Although the return was substantial — at a 7.4 multiple of capital — it wasn’t as spectacular as two prior derivatives plays, as he laid out in the annual meeting. Pershing Square bought CDS (credit default swaps) on bond insurers, primarily MBIA, between 2005 and 2009, earning a 18.5 multiple of capital and $1.2 billion in proceeds.

Then his 2020 Covid-19 bet using Index CDS in investment grade and high-yield bonds made a stunning 96.3 multiple and $2.6 billion in total.

Last year’s biggest loser was the Tontine SPAC, which caused 6.4 percentage points of gross losses. Last January the stock soared as high as $35 per share during the SPAC frenzy. But after the Securities and Exchange nixed the firm’s plans to take a stake in Universal during a partial spinoff from French conglomerate Vivendi, Tontine fell back to around its IPO price of $20, where it remains. (Ackman’s hedge fund made the investment in Universal instead.)

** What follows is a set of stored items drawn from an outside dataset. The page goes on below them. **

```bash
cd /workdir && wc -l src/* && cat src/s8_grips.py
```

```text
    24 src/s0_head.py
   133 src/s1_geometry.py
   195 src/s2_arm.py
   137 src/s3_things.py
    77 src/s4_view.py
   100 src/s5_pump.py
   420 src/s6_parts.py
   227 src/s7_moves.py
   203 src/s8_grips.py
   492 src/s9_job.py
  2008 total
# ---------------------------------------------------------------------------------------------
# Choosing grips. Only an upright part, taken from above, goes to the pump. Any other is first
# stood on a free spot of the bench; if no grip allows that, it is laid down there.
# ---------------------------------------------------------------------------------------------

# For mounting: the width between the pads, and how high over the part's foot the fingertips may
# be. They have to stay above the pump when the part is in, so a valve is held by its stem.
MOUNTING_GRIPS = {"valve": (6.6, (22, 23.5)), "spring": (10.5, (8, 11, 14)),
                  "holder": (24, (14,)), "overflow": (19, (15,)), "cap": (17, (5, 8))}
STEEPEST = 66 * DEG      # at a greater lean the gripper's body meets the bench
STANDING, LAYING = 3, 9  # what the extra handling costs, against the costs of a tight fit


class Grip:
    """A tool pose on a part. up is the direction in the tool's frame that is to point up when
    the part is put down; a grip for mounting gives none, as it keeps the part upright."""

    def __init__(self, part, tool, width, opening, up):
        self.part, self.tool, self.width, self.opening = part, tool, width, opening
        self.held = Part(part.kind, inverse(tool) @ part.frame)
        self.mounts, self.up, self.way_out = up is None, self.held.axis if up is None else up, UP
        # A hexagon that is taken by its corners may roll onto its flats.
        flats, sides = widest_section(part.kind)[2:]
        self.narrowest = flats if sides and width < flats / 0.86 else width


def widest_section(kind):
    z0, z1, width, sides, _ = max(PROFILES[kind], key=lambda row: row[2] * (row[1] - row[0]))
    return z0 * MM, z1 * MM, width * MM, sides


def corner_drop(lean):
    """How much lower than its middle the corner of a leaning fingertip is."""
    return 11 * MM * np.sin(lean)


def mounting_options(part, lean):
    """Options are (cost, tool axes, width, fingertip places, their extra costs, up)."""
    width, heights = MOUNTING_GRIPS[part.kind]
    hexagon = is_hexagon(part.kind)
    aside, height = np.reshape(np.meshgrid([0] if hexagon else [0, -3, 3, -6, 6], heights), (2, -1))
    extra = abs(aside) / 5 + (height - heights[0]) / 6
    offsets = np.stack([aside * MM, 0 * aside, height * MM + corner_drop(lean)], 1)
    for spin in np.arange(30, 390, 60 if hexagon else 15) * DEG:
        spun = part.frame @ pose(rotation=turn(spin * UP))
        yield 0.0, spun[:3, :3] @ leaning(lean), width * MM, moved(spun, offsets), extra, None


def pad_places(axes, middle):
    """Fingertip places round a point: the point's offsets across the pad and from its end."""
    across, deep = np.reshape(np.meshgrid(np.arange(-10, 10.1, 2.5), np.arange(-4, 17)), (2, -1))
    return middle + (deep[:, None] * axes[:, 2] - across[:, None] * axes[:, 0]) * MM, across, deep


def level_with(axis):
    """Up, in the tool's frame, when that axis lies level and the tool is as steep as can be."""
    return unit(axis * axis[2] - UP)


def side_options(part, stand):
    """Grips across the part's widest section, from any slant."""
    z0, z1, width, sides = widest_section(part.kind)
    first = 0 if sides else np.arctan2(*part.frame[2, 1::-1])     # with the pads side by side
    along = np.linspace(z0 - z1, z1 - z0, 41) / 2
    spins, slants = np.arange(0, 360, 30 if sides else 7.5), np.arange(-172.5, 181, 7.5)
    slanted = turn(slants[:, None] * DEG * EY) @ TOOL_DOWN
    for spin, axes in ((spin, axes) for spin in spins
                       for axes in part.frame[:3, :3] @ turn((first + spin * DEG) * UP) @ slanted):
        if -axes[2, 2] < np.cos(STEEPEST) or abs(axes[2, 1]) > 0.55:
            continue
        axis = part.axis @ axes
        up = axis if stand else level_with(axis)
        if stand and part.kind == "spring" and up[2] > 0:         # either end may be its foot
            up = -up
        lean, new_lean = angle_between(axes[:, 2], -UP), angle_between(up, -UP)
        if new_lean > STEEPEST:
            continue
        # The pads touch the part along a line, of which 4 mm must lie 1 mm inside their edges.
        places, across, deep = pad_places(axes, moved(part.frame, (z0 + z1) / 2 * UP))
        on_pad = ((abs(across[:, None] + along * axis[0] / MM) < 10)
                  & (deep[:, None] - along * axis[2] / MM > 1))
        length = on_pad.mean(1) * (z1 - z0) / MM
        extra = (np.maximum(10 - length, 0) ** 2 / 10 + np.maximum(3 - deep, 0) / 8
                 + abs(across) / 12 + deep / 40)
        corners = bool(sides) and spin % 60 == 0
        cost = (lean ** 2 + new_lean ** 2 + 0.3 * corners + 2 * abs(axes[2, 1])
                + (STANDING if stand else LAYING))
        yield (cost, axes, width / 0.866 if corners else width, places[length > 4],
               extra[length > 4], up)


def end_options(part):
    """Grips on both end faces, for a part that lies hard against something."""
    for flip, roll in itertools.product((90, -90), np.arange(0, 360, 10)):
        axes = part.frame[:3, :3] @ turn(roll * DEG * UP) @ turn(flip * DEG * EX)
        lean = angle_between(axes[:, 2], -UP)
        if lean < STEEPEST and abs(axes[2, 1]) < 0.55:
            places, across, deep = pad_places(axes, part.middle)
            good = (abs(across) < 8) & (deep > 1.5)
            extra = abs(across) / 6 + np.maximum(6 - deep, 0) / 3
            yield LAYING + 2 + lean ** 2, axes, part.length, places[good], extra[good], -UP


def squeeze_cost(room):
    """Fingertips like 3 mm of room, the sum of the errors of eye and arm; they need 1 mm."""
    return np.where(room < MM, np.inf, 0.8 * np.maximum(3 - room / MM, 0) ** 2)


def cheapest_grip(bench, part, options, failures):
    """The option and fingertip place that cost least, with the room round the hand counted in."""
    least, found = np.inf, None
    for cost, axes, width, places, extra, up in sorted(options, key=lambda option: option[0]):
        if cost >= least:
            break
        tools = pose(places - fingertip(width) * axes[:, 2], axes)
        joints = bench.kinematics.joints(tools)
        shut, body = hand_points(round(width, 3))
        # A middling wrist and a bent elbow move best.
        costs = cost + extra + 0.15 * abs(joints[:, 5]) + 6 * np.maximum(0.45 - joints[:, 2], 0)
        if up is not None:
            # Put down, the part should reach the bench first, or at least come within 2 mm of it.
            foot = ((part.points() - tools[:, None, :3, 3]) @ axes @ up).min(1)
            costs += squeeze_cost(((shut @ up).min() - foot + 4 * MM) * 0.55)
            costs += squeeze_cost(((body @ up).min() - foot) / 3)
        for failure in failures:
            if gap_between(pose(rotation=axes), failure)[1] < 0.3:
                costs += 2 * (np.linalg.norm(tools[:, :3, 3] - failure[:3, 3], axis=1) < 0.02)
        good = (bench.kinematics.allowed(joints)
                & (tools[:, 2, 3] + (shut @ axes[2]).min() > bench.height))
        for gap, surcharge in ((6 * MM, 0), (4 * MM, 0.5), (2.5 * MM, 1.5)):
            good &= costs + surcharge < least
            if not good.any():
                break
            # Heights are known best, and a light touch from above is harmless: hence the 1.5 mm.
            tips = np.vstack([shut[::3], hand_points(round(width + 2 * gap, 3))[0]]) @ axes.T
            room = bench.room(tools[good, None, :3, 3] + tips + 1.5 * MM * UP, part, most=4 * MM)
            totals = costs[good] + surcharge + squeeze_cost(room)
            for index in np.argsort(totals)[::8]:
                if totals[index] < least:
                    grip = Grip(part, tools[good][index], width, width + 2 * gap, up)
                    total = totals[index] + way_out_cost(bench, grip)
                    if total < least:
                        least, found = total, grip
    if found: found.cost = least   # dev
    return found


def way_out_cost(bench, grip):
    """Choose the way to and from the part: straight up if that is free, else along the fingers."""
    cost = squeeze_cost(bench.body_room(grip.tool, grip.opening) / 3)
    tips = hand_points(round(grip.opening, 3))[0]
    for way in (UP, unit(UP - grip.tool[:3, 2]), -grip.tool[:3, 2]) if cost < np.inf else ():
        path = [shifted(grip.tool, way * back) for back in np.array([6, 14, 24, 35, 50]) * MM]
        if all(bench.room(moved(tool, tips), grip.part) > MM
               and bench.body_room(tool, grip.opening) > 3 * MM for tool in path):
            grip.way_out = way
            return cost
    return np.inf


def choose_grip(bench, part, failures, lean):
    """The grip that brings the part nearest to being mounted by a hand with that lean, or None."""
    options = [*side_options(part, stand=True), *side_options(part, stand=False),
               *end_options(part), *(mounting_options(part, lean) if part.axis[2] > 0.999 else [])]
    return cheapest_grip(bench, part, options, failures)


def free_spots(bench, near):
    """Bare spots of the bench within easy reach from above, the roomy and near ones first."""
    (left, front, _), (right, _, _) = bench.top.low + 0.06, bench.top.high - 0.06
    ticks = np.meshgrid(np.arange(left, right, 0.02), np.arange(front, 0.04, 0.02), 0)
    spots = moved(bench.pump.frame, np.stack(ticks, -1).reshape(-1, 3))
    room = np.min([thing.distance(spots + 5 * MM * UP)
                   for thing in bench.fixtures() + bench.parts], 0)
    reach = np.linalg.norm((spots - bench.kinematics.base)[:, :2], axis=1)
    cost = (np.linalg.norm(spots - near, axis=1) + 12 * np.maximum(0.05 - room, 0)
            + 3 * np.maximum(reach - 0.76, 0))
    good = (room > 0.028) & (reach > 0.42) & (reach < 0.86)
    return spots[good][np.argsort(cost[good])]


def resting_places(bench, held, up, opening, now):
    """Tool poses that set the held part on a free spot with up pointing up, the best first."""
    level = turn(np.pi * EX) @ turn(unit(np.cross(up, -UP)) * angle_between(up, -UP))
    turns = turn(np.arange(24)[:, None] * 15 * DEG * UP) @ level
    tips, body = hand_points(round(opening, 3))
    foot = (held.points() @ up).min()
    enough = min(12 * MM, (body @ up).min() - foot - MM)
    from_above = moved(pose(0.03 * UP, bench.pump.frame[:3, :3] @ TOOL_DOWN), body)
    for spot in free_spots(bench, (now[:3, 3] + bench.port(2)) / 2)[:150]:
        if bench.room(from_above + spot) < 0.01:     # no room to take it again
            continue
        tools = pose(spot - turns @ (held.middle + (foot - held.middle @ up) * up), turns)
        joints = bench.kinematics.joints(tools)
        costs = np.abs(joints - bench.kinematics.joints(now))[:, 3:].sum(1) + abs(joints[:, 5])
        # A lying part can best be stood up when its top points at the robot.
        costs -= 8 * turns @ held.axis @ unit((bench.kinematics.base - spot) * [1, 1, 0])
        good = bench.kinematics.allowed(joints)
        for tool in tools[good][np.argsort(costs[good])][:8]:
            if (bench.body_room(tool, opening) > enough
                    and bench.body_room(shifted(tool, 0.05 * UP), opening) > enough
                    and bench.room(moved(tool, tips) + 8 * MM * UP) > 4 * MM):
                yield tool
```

Since then, Ackman has been looking for another merger partner, but so far hasn’t sealed a deal. Tontine is now fending off a lawsuit filed by two securities law professors who argue that the SPAC falls under the Investment Company Act of 1940 because it is holding government securities while searching for a merger partner.

Ackman did not mention the lawsuit in the meeting. Instead, he noted the “disruption and the volatility in the IPO market really positions us well. We are working on a couple of interesting things.”

He added, “The SPAC market is really in disarray…so we can give certainty to a counterparty that no other can do.” Ackman noted that many SPAC deals that have been consummated are below their deal prices and that “we remain disciplined on both business quality and valuation.”

If the SPAC can’t find a deal by July, when its two-year period is up, Ackman plans to return investors’ capital “and will use SPARC as our go forward.” Tontine’s investors will receive one SPAR per share of common stock and two SPARs per outstanding distributable redeemable warrant.

“We think is a much better version of a SPAC,” he said. In a SPARC, investors won’t have to put up capital ahead of a deal announcement. Of course all this assumes the SEC will approve the SPARC.

Ackman expects the SEC to file a revised rule within weeks. The deadline for its decision is May 8.